珍しくダンク先生を朝から見た。

 家の背後にある森に向かって、うつむいている。



「先生、なにしてんの?」

「あぁ、おはよう、ニーナ」

 ダンク先生はまだ寝巻きだった。その上にカーディガンを羽織っているけど、なんと裸足のまま。

「おはよう。なにしてんの?」

「……いいや、散歩だ」

 裸足で?

 問い詰めようとしたけど、ちょうど魔法使いが二人を見つけたので聞けなかった。



「ね、魔法使い。レオナがね、領主さまんとこに行くの。お姉さんのかわりに行くんだって。街には歌が歌える人っていないの?」

「上手に歌える人は少ないんじゃないかな。レオナのお姉さんは、どうしたの?」

「……急に、死んじゃったんだって」

「流行り病が、流行っているらしい。ご領主の末のお子も、亡くなられたそうだ」

 寝巻きを着替えたダンク先生が教えてくれた。

「こっちまで来るかな?」

「大丈夫。
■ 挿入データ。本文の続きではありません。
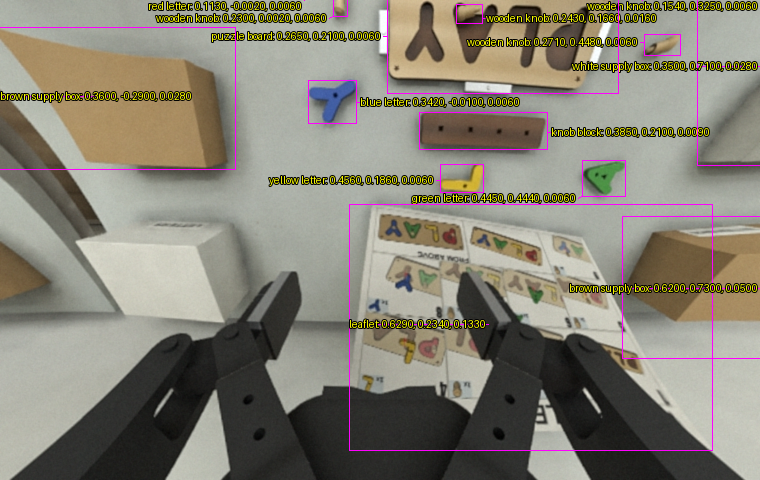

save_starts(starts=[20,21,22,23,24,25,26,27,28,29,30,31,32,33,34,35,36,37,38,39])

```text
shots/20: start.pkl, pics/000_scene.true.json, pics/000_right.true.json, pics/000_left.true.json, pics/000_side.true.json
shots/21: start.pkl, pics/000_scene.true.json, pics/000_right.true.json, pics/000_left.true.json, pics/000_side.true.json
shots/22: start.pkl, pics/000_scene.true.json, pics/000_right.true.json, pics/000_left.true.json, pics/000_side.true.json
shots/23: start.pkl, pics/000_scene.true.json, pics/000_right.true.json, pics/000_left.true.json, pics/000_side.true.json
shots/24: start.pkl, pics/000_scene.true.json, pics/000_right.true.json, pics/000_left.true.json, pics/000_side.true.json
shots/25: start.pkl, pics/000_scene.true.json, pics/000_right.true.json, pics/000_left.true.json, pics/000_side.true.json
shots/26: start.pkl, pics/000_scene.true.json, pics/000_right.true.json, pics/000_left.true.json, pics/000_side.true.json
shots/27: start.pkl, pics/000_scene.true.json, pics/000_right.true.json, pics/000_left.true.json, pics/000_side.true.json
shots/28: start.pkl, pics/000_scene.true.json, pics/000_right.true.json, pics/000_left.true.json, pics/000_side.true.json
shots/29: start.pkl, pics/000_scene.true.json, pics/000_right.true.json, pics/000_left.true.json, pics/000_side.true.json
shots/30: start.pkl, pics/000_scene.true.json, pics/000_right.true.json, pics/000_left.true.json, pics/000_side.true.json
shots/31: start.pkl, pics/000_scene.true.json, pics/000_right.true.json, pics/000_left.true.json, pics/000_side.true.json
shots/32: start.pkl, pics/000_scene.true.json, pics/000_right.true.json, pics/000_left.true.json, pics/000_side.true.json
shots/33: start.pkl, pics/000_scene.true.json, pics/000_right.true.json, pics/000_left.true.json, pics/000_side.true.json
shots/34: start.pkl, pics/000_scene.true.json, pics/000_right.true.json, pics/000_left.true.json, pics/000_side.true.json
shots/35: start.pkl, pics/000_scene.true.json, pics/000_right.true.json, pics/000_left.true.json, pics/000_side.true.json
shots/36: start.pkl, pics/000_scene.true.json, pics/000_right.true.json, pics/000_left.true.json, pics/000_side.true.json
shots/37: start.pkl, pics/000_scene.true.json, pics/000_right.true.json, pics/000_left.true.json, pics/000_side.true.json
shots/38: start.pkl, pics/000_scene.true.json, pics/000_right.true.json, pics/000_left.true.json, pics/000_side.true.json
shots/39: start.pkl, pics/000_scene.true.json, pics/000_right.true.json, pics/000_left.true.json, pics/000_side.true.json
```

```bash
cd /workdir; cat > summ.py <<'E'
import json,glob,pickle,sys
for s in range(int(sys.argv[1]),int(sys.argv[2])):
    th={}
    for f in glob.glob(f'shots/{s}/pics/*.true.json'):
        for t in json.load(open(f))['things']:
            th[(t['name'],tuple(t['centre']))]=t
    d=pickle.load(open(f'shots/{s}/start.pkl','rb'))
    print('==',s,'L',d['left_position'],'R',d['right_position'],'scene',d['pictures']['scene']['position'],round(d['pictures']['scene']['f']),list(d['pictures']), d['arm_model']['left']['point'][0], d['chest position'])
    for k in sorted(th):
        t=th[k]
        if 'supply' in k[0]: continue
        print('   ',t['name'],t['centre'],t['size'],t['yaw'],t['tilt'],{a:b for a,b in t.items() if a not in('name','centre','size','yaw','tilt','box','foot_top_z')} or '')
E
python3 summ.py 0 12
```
疫病なら、僕がまえもって防いでおくから」



 それでもレオナは街に行かなければならない。

 ニーナは魔法使いに頼んで刺繍を教わり、ハンカチにレオナの名前を縫った。



「ね、魔法使い。先生って、街に友だちとかいないの? いたら、レオナと仲良くしてほしいな」

「どうかな。あちこち知り合いはいるみたいだけど……」

「……ダメ、かな?」

 レオナは歌が上手いけど気が弱い。知らない街に一人で行くなんて可哀想だ。でも、レオナが行かないといけないそうだ。



「どう? ダンク」

 魔法使いはニーナの背中に向かって言った。いつの間にかニーナの背後にダンク先生がいた。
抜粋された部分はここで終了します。